APS Grant Supports International Conference on Psychology Education

Contributions from Shirley Zhang, Fiona White, Judi Homewood, Jo Milne-Home, Nida Denson,Victor Karandeshev, Sherri McCarthy, Annie Trapp, Steve Provost, Frances Martin, Lucy Zinkiewicz, and Jo Earl

Psychological literacy was among the hot topics at the Fourth International Conference on Psychology Education (ICOPE).

One hundred twenty attendees from 17 countries, including Taiwan, Chile, and Columbia, met in Sydney, Australia to share information and research on psychology education. The event was supported with a grant from the APS Fund for the Teaching and Public Understanding of Psychological Science, the Australian Learning and Teaching Council, and the Australian Psychological Society. ICOPE facilitates communication among teachers of psychology and allows attendees to share ideas and resources.

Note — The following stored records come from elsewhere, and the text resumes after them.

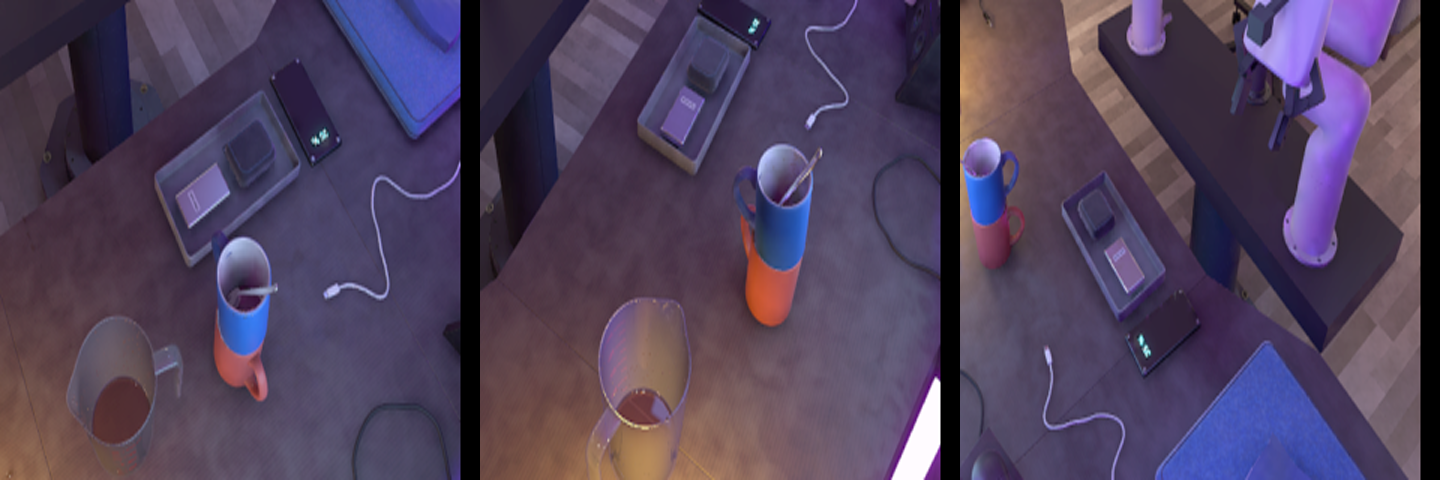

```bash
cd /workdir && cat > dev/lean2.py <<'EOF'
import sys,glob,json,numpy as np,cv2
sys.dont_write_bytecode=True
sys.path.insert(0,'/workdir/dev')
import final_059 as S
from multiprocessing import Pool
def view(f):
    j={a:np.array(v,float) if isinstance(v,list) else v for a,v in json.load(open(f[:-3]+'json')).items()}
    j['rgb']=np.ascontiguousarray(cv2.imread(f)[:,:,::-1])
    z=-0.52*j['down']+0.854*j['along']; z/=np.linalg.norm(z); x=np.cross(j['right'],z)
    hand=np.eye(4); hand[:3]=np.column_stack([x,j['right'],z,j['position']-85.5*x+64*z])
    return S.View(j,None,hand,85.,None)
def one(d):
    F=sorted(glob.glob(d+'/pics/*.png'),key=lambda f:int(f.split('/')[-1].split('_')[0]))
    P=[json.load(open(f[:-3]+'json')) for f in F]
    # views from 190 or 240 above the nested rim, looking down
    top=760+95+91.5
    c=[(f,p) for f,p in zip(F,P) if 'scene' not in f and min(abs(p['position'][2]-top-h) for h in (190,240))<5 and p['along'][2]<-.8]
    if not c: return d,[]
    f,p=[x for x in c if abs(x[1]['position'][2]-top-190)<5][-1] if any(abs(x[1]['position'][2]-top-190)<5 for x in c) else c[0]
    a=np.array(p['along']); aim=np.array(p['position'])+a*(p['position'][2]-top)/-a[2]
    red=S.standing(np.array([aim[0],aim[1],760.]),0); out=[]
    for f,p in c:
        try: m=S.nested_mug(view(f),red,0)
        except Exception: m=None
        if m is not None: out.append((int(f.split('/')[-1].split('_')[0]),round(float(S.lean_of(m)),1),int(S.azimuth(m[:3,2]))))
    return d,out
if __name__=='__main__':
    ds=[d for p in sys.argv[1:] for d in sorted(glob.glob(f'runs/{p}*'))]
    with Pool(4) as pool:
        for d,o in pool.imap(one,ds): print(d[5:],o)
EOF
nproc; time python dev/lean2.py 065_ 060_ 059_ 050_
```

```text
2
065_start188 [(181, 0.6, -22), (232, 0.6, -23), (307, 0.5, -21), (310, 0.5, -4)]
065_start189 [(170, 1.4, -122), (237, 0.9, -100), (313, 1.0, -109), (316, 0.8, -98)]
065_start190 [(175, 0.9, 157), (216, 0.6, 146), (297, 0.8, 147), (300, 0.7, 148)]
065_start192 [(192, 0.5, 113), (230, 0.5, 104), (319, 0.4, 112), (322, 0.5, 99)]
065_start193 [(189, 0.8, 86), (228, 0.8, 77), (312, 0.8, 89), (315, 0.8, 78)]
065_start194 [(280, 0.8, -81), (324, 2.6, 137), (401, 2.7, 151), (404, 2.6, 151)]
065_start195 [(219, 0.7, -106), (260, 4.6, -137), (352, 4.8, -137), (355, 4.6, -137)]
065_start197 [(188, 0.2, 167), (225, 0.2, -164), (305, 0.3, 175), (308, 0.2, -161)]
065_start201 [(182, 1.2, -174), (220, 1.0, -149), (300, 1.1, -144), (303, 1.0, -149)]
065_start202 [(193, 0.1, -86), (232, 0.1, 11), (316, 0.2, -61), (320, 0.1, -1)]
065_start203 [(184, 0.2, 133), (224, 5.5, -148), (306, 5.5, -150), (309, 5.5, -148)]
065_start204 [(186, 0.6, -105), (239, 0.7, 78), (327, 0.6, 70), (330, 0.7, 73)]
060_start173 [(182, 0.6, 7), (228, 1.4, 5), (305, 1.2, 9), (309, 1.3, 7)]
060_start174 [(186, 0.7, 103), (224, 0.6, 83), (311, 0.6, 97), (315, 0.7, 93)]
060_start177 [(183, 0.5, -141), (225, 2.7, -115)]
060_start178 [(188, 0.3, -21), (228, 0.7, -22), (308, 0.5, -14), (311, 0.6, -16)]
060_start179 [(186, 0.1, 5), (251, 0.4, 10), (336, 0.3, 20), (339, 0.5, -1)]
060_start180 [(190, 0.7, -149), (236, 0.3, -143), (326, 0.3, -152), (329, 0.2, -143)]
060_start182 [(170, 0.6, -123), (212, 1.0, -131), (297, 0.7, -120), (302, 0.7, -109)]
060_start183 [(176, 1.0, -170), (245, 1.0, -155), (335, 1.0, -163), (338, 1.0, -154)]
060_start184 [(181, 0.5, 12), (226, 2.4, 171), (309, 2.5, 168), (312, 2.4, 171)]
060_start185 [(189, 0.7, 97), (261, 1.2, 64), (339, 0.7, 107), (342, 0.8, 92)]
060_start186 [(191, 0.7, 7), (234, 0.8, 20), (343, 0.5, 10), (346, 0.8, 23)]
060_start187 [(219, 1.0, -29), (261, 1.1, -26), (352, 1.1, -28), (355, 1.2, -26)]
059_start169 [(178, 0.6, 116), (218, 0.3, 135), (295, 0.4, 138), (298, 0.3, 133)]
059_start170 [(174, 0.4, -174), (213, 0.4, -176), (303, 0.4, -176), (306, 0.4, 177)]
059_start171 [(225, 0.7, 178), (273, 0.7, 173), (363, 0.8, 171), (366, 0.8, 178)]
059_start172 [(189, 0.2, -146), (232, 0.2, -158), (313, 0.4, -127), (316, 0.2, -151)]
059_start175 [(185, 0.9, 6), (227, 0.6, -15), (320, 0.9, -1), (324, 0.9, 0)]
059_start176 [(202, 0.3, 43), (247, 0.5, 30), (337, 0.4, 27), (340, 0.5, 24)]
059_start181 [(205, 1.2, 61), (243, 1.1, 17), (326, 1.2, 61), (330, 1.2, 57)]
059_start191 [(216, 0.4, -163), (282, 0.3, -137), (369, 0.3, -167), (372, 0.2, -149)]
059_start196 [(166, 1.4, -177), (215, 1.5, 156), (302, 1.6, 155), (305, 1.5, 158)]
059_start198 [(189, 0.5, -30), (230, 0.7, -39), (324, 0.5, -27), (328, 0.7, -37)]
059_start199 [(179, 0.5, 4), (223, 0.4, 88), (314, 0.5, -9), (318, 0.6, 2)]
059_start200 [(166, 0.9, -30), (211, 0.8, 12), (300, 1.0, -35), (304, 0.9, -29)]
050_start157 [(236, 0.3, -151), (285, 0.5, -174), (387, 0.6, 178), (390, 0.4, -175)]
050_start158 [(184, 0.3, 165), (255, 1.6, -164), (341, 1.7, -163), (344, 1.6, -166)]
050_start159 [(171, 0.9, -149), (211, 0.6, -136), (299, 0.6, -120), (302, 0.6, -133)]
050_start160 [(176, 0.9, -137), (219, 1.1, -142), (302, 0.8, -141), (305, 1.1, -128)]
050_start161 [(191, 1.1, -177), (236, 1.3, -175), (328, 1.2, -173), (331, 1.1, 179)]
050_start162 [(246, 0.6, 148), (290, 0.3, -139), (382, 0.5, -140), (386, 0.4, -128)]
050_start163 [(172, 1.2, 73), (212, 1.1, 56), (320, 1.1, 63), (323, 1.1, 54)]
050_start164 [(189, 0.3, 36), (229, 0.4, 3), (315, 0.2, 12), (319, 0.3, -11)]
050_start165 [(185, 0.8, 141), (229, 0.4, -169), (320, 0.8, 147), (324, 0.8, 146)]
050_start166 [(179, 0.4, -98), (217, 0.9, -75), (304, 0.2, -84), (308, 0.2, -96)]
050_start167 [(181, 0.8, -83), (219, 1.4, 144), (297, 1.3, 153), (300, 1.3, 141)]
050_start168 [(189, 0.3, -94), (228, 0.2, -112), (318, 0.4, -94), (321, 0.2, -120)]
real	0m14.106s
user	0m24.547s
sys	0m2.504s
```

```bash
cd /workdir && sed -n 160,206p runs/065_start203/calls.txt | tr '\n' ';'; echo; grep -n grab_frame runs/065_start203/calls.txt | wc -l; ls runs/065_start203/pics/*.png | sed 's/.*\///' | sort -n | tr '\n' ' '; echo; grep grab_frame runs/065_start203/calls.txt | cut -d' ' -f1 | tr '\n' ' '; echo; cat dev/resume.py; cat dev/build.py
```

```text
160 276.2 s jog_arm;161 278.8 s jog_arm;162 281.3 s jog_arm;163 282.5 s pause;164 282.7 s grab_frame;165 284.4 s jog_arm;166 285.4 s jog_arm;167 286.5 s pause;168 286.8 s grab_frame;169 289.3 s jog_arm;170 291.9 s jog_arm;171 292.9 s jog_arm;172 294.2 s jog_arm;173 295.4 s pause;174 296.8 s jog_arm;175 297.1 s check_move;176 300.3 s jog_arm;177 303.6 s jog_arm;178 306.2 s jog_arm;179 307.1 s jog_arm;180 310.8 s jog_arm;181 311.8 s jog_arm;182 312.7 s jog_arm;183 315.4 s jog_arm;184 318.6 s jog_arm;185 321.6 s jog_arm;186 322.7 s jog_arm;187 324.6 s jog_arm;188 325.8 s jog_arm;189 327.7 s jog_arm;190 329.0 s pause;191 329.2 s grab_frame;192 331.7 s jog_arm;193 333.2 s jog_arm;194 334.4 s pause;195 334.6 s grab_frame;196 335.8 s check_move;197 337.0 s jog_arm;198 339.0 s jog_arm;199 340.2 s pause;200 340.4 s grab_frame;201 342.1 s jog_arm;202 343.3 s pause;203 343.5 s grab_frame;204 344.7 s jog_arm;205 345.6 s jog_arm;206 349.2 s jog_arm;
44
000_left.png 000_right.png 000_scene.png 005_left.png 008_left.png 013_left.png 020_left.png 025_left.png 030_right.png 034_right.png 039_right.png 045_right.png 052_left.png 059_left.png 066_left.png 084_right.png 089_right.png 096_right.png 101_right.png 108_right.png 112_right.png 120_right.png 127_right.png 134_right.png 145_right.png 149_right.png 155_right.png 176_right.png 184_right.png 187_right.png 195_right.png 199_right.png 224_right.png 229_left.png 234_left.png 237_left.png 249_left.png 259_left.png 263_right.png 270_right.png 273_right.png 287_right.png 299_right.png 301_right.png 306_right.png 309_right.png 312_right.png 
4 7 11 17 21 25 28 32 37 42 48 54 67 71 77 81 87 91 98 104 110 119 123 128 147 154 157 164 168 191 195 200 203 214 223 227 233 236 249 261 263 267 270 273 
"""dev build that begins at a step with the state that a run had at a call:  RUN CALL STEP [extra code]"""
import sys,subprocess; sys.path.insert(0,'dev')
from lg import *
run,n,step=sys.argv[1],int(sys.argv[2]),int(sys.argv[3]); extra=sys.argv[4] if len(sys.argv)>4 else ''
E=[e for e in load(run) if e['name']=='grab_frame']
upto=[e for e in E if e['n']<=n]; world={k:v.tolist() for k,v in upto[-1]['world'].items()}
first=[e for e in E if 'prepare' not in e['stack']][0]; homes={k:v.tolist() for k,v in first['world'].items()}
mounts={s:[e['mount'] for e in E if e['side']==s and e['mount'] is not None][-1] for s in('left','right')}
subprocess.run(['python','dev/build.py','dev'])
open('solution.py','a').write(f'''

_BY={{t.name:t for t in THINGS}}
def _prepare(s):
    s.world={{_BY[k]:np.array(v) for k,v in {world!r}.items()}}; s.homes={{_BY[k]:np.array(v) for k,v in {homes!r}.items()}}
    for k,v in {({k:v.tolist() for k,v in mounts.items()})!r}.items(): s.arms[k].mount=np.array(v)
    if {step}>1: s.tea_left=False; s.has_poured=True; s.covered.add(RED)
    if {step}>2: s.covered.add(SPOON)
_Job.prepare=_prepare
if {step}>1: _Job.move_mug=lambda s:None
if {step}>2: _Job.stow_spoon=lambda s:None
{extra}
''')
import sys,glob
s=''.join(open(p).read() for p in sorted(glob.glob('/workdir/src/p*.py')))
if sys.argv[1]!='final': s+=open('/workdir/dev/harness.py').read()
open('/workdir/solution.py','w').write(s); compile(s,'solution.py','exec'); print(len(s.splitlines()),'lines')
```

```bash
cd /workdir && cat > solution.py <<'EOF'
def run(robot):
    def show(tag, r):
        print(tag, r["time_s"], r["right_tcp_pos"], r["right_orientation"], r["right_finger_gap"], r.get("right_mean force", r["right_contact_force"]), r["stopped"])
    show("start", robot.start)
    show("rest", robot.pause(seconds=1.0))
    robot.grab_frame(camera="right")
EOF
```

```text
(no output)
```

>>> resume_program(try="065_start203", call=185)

The conference is designed for teachers of psychology in all educational settings, including high schools, undergraduate colleges, universities, and graduate programs.

The goals of the conference include:

  • Share the world’s best practices in psychology education
  • Share information on developments in education and training in psychology globally
  • Promote research on the application of psychological principles to enhance student learning in the university setting
  • Raise awareness of indigenous and cultural issues in psychology education
  • Strengthen networks of psychology educators
  • Foster professional development in the teaching in psychology
  • Raise awareness of the concepts of psychological literacy and the psychologically literate global citizen — key concepts for the global future.

Following is an overview of the presentations.  For additional information, see http://icope2010.psy.unsw.edu.au.

In her keynote address, Diane Halpern, Claremont McKenna College, USA, discussed the importance of helping students think scientifically about behavioral claims and to apply psychological principles in helping to solve real-world problems such as obesity and terrorism.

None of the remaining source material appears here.